ICE de Bétamba: une réponse institutionnelle cohérente

L’établissement a contribué à remettre de nombreuses générations d’enfants inadaptés sociaux sur le droit chemin.

Bétamba. Malgré le temps qui passe, le nom inspire toujours quelque chose au commun des Camerounais. Relativement avec la protection et la promotion des droits de l’enfant en danger moral, inadapté social ou en conflit avec la loi. En effet, dans la dynamique d’offrir à cette frange de la population, exposée à la criminalité et à toutes sortes d’exploitation ou d’abus, des mesures de protection spéciale, de réinsertion familiale, scolaire ou socioéconomique,  l’Institution camerounaise de l’Enfance (ICE) de Bétamba a été créée en 1952 par l’administration coloniale. Rétrocédée en 1968 au gouvernement camerounais qui l’a organisée par décret du 25 juin 1973, elle a joué un rôle essentiel en tant que pionnière et fleuron du système camerounais de rééducation pour mineurs. Depuis, beaucoup d’eau a coulé sous les ponts. L’institution mythique a connu l’érosion du temps et est marquée aujourd’hui par la vétusté des infrastructures et équipements, le déficit des ressources humaines, l’inadéquation des programmes pédagogiques et un faible taux de fréquentation eu égard à sa capacité d’accueil.
De plus, le phénomène des enfants de la rue et de la délinquance juvénile s’est complexifié. Et face à la recrudescence de l’enrôlement des enfants vulnérables par les groupes armés pour servir à des fins terroristes, au nombre de plus en plus élevé d’enfants dans les prisons, le Minas a trouvé judicieux de remettre à flot à l’institution. Et au-delà de ses missions classiques, celle-ci devrait servir d’incubateur de création de richesse et de pôle de développement, eu égard à sa situation géographique et à ses potentialités en matière d’insertion socioéconomique.
Le plan stratégique de modernisation de l’Institution camerounaise de l’Enfance est conçu pour une période de trois ans, allant de 2017 à 2019. « Sa vision est de faire de l’ICE une institution moderne adaptée au contexte socio-sécuritaire, qui contribue efficacement à la lutte contre la criminalité juvénile et un incubateur de développement pour la jeunesse inadaptée sociale au Cameroun à l’horizon 2020 », assure le ministre Pauline Irène Nguene. Trois axes sont identifiés pour ce faire. Il s’agit de l’amélioration de la qualité et de l’offre de service,  l’optimisation du fonctionnement de l’institution et la rationalisation  des ressources. Concrètement, 30 projets ont été montés en vue de la réalisation de ce plan triennal pour un coût global de 2 571 500 000 F que le ministère des Affaires sociales ne saurait à lui seul mobiliser. D’où le plaidoyer en direction des partenaires nationaux et internationaux en vue de lever des fonds additionnels, contribuant ainsi à l’exécution performante de cette opération de modernisation.

La parole aux acteurs

Pierre Théophile Eyock: « Nous sommes très heureux »

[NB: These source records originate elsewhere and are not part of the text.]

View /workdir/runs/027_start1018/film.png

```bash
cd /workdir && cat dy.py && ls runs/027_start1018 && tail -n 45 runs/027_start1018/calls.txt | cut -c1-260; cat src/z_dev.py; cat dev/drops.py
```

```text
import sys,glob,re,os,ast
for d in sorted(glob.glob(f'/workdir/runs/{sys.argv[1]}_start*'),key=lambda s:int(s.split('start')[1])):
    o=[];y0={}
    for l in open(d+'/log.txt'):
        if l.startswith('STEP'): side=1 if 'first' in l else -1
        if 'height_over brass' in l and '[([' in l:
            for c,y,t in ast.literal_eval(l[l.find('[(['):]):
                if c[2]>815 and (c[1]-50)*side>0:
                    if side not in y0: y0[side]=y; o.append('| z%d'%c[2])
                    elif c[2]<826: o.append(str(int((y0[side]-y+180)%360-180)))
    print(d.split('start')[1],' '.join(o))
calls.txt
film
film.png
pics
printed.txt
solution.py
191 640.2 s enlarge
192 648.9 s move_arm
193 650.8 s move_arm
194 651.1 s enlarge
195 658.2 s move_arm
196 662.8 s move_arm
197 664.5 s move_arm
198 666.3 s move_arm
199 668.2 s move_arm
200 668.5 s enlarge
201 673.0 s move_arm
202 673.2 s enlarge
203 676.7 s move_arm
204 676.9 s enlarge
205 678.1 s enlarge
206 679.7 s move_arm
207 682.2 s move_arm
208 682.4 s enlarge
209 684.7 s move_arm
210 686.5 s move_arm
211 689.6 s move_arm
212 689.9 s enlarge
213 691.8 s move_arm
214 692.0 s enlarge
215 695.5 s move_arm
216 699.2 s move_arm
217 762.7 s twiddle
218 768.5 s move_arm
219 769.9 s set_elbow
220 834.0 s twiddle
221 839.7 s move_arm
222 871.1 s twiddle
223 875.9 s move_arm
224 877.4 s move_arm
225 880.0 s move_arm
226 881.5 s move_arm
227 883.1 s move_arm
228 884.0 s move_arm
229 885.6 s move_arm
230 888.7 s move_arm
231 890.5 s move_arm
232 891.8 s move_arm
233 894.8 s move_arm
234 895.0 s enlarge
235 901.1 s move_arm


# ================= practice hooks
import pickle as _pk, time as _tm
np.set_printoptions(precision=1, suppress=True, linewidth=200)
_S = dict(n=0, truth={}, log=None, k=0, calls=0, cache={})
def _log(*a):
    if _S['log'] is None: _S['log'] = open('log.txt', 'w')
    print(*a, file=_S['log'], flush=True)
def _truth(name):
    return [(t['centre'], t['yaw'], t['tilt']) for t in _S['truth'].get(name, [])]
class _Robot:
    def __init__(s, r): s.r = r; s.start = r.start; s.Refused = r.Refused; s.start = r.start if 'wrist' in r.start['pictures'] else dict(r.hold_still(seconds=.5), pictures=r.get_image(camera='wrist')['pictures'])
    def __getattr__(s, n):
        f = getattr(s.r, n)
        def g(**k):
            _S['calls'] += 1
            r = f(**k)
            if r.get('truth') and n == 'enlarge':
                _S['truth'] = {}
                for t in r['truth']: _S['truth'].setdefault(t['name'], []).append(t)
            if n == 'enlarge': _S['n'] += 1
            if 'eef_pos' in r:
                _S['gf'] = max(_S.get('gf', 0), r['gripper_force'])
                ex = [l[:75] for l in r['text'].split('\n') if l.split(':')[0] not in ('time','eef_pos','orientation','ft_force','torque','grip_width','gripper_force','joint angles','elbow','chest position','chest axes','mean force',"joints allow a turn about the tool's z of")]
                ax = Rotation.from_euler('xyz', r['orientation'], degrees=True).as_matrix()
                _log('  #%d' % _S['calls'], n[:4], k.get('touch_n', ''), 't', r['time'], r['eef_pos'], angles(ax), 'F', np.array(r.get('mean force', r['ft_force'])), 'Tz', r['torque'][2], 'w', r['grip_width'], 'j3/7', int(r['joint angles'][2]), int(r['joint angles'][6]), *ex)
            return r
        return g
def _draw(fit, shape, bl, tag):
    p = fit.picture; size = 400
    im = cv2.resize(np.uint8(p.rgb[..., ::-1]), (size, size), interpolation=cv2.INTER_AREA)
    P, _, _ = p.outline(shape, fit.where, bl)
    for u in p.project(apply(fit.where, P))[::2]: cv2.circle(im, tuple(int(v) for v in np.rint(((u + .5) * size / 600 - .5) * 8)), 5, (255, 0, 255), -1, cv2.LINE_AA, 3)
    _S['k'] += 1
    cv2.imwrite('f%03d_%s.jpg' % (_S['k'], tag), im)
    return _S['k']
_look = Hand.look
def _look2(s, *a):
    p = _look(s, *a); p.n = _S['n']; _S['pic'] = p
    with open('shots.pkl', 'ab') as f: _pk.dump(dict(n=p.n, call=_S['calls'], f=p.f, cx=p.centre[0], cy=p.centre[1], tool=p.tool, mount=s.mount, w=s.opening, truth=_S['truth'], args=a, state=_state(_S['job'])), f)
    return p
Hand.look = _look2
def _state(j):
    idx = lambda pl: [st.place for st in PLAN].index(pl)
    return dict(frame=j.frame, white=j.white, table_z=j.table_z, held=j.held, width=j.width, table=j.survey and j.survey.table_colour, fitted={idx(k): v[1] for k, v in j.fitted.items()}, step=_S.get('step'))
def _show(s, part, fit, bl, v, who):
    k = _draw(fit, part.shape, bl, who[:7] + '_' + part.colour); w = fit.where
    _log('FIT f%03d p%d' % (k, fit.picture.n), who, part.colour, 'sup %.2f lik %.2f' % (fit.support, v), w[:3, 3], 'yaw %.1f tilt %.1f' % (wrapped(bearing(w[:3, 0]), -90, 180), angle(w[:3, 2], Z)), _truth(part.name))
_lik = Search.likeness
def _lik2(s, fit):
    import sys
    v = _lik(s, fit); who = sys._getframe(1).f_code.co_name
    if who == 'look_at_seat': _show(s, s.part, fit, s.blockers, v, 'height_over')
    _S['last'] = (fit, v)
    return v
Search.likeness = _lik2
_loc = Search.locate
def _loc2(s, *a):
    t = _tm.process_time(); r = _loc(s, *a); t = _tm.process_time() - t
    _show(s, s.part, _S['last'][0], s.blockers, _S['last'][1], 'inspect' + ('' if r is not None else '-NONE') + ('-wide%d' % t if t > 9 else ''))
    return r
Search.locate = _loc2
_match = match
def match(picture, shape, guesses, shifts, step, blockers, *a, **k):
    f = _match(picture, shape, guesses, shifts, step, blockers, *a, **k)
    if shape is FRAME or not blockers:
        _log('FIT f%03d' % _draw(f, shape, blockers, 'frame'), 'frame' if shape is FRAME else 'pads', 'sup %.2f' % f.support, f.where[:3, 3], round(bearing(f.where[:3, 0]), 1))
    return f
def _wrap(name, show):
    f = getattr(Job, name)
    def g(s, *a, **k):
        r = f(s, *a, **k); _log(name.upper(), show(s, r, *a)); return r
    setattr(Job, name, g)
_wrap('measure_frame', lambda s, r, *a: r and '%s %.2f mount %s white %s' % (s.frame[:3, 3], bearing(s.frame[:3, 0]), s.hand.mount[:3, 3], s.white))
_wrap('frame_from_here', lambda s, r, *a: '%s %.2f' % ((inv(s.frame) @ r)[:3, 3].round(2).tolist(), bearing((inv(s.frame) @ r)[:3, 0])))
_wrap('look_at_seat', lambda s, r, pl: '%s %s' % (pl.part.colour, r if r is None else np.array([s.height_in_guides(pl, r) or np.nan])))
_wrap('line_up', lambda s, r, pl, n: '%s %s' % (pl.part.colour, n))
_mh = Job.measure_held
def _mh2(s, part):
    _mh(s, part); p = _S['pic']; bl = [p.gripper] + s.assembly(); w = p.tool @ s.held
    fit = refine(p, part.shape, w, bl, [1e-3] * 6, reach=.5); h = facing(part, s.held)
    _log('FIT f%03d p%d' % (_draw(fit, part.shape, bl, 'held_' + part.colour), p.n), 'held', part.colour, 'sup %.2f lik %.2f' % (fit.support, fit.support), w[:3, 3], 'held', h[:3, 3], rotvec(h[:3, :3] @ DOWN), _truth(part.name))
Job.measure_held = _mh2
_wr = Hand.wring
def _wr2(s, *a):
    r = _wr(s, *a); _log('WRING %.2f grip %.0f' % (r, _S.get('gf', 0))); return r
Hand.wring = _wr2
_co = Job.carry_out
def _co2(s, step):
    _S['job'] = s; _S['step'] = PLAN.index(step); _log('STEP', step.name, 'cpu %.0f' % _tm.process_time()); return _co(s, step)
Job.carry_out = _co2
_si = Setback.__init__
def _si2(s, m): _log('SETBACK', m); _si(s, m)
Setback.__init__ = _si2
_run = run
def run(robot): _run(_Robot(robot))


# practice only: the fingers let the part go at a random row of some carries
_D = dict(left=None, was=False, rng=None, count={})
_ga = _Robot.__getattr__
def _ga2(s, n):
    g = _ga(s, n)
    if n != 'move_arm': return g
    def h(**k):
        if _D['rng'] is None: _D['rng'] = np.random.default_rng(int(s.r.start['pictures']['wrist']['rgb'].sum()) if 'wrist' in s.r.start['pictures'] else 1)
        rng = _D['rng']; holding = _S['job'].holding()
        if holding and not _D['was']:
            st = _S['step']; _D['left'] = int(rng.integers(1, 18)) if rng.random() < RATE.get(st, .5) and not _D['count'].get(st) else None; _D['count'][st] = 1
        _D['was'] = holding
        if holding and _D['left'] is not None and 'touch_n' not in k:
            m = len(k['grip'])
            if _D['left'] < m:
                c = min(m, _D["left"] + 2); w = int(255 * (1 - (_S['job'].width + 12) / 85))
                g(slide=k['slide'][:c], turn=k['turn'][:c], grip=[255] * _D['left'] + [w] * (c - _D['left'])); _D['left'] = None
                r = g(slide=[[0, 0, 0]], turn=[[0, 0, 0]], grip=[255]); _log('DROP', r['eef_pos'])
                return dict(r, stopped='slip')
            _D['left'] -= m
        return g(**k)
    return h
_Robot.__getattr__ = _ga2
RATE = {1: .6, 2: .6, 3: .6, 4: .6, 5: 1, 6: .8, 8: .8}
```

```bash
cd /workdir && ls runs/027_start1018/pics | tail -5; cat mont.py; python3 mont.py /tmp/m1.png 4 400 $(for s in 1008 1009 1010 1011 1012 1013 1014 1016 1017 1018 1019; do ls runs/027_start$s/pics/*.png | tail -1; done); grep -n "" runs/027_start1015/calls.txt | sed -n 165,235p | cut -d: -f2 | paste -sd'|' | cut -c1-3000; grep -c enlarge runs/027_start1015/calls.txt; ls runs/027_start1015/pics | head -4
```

Directeur de l’ICE de Betamba

« C’est un sentiment de joie. Nous sommes très heureux de nous imaginer à l’horizon 2019 dans une institution totalement rénovée et dans laquelle nous aurons des conditions de travail et des outils modernes. La modernisation de cette institution devrait commencer par le cadre de vie. En matière d’éducation, les personnels devraient être dans un cadre de travail décent qui demande des choses simples que sont l’électricité, l’eau, les moyens de locomotion et autres. Ce que nous n’avons pas actuellement. A l’horizon 2019, la capacité de l’institution devrait être portée à 240 enfants».

Parfait Nana Ngassa: « L’Etat doit réhabiliter les ateliers »

Pensionnaire

« Nous souhaitons qu’on nous aménage la cuisine avec tout ce que cela exige comme ustensiles et autres accessoires. Si on ne mange pas bien, on ne peut rien faire. Que l’Etat pense aussi à nos ateliers, ils n’ont plus rien. On n’apprend plus. Au niveau des pavillons, nous avons besoin des téléviseurs pour nos loisirs parce que nous allons visionner chez les éducateurs qui parfois refusent de nous accueillir. On s’ennuie et ce qui fait que d’autres préfèrent les balades au village. Ce qui n’est pas bien pour nous».